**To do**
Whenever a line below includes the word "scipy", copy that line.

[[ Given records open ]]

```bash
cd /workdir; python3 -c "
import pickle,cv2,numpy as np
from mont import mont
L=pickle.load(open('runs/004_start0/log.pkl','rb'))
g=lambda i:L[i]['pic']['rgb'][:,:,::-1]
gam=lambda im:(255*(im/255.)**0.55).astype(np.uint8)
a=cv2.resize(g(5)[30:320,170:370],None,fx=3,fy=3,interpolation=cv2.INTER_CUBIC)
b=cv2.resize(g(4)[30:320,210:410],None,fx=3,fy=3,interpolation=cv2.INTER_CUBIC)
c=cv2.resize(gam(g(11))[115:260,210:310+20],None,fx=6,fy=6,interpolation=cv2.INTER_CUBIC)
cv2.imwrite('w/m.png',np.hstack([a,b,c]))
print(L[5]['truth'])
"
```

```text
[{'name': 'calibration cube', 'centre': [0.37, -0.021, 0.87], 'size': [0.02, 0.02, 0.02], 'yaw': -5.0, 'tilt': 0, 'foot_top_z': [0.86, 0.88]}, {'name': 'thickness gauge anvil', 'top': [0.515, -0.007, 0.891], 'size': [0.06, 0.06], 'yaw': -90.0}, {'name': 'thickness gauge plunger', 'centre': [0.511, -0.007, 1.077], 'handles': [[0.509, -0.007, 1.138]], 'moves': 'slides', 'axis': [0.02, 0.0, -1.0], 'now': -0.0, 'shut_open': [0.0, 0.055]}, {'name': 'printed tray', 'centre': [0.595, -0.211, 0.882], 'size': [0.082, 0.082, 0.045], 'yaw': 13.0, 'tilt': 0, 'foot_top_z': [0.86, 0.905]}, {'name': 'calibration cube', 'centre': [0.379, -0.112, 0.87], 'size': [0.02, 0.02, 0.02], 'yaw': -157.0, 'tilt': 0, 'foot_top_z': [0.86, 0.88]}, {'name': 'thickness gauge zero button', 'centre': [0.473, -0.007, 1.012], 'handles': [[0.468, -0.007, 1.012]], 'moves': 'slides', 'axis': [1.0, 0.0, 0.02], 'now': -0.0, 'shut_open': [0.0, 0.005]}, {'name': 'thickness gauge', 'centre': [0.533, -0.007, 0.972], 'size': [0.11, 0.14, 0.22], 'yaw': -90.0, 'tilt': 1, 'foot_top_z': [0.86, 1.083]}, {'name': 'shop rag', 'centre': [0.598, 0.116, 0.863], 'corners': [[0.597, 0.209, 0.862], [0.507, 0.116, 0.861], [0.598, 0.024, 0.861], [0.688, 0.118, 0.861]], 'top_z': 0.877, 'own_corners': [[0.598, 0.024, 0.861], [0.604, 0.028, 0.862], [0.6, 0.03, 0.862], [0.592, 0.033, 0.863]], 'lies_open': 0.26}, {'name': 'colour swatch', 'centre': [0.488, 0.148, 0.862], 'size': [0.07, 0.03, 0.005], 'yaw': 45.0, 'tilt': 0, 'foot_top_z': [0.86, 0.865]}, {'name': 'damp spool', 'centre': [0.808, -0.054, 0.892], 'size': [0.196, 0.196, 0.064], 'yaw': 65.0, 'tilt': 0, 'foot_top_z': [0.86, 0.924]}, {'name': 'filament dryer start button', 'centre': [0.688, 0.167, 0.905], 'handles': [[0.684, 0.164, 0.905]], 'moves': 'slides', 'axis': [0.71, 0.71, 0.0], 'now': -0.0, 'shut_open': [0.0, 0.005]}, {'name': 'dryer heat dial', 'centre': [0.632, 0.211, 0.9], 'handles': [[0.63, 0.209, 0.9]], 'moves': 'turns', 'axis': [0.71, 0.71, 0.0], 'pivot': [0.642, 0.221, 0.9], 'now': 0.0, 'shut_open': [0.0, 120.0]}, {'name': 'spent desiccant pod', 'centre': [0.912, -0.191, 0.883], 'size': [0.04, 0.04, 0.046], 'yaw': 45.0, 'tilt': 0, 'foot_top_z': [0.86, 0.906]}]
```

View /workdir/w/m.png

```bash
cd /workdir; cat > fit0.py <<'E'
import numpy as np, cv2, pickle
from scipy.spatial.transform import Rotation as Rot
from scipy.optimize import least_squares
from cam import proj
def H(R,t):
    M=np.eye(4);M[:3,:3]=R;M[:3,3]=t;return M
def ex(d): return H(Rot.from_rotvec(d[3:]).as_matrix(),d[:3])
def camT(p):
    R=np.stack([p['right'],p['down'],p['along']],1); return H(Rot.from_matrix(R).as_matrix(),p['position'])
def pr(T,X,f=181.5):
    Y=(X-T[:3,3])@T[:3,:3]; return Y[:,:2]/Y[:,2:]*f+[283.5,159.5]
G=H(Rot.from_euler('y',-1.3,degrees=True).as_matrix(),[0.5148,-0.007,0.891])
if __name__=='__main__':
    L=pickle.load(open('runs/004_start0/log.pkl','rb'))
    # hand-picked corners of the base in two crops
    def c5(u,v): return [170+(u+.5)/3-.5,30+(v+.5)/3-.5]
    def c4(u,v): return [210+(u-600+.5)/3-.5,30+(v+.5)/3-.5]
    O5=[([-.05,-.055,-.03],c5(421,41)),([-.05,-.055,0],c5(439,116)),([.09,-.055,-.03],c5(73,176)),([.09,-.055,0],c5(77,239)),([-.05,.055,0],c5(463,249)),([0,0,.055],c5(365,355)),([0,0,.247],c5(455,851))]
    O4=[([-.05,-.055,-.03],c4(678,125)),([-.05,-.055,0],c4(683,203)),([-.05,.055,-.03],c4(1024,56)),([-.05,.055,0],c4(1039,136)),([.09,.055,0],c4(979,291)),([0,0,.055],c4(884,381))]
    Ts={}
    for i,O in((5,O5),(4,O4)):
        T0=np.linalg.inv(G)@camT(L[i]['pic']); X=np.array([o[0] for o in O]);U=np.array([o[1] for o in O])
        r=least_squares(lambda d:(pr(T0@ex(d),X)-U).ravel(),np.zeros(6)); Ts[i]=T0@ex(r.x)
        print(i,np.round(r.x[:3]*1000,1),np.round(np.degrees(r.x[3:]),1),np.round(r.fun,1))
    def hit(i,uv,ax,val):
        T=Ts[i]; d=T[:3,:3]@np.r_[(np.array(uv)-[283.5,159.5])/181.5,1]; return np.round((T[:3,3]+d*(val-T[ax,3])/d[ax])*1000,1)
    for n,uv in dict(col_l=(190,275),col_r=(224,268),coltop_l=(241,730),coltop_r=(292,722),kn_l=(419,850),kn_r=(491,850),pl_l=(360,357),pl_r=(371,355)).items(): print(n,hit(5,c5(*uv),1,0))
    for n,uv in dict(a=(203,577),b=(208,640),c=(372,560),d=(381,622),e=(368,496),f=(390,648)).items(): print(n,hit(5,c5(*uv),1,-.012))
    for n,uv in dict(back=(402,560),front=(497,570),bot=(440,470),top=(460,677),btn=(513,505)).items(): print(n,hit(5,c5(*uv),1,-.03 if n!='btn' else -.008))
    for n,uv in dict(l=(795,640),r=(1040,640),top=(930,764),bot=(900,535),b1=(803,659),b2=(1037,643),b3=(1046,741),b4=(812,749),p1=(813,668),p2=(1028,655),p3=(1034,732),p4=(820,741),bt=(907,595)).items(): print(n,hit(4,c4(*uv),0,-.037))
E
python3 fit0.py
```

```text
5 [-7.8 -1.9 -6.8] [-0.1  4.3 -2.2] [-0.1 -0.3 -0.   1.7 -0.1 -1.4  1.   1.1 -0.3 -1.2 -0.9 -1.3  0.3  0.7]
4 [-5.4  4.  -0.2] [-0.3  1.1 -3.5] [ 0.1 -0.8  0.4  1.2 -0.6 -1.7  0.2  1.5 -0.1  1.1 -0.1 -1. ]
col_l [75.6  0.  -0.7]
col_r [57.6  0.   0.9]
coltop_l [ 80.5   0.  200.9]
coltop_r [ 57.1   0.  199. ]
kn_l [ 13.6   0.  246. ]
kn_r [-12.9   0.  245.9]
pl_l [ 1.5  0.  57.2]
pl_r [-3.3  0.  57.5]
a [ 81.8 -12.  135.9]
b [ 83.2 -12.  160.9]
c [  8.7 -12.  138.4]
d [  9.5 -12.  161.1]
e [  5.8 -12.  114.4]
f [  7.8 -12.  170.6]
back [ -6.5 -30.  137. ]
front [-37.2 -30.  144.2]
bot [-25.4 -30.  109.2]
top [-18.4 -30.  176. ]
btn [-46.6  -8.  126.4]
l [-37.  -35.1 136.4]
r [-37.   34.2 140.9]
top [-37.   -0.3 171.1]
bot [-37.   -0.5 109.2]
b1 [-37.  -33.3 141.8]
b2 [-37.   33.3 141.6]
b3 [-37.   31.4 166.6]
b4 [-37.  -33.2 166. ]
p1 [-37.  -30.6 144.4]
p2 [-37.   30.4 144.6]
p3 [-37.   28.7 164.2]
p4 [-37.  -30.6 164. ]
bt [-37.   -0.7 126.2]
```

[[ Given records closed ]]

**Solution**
from scipy.spatial.transform import Rotation as Rot
from scipy.optimize import least_squares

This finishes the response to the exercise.